I greatly fear the ’22 verdict on this issue from American voters.
I was startled this morning by a snap of 20-year-old Paul Schrader in the spring of ’67, taken “in a Quonset hut at Iowa’s Writers Workshop.” “Startled” because he was nearly the spitting image of my son Dylan at roughly the same age. Almost the same brown eyes, definitely the same nose and hair. It appears to be a photo of a photo, hence the odd Rubber Soul album cover effect.
I’ve almost become accustomed to reading Indiewire articles and reviews for the amusement factor. Because whatever they post, eight times out of ten it’s tainted by skewed or myopic political-cultural attitudes (Indiewire being more or less Woke Central) or extremely supportive, staunchly non-judgmental reviews of any indie film at all with a Sundance imprimatur, a #MeToo, POC or LGBTQ stamp, or a general woke-agenda vibe.
So I was almost startled to read what looked like a tough, declarative, Vanity Fair-sounding piece about how Hollywood is no longer a studio-controlled industry and how the struggling exhibition industry has painted itself into a corner.
Written by Anne Thompson and Dana Harris-Bridson, it’s called “This Was the Week That Movie Studios Finally Lost Control of the Industry.” The ostensible trigger was attending “The Big Screen Is Back”, a Century City gathering intended to promote the the return of theatrical, but the big news was AT&Ts decision to turn tail and abandon the movie distribution business. Last Monday the communications behemoth announced that WarnerMedia (CNN, TBS, TNT, Warner Bros. film and Tv + HBO slash HB0 Max) and Discovery are merging into one, and that head of this new company will be Discovery CEO David Zaslav.
Key paragraph #1: “We have reached a point where ‘major movie studio’ has begun to sound like an anachronism.
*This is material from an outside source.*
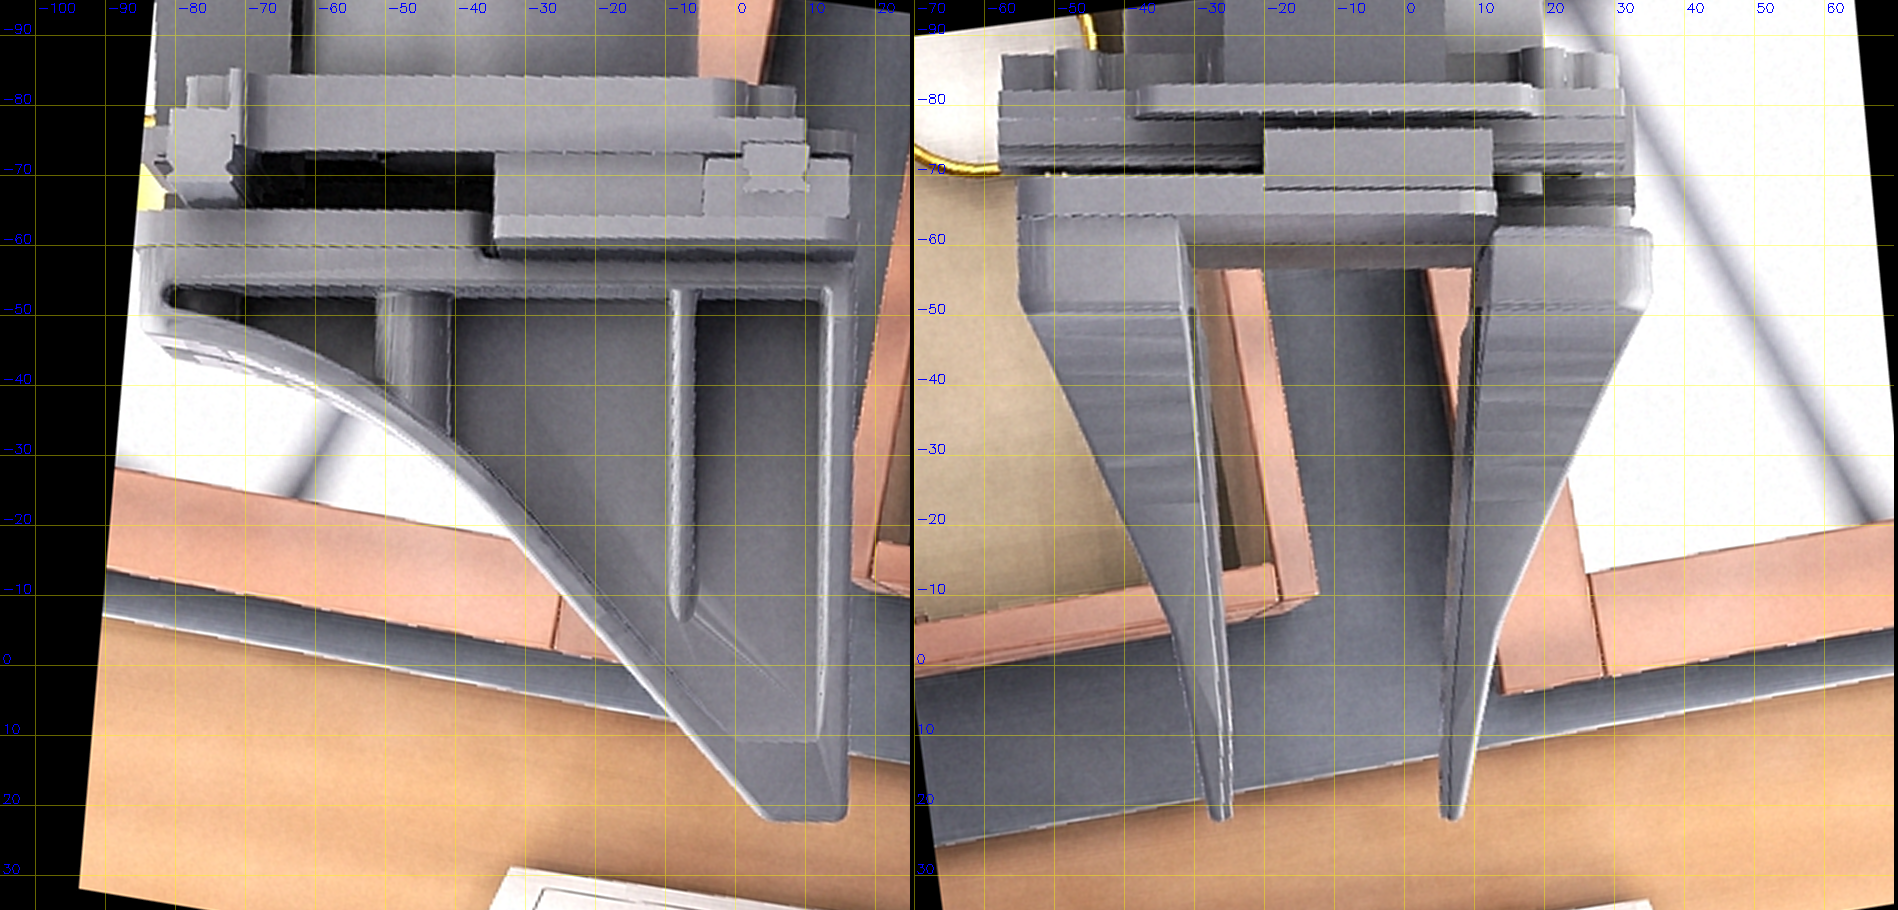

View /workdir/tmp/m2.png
Certainly, Warners and Universal and Paramount and Disney and Sony remain premier global suppliers of films that generate billions — but the studio bosses occupy a lower position on the power charts because it’s no longer the movie business that drives the industry.”
HE retort: Maybe so, but “the movie business” has always had a river running through it, and that river is know as the Grand Tradition of Movie Catholicism — a current that drives the heart and spirit of this town, at least among people with a soul. The more that unfaithful dilletante product assemblers and marketers ignore this basic spiritual current the less “Hollywood” this community will be.
Key paragraph #2: ‘Slammed by global lockdowns, the biggest theater chains are also the victims of their overspending, debt burdens, real-estate deals, and mostly, denying reality. Before the pandemic, they could have struck better terms with the studios on shorter windows and revenue sharing. They held out too long.”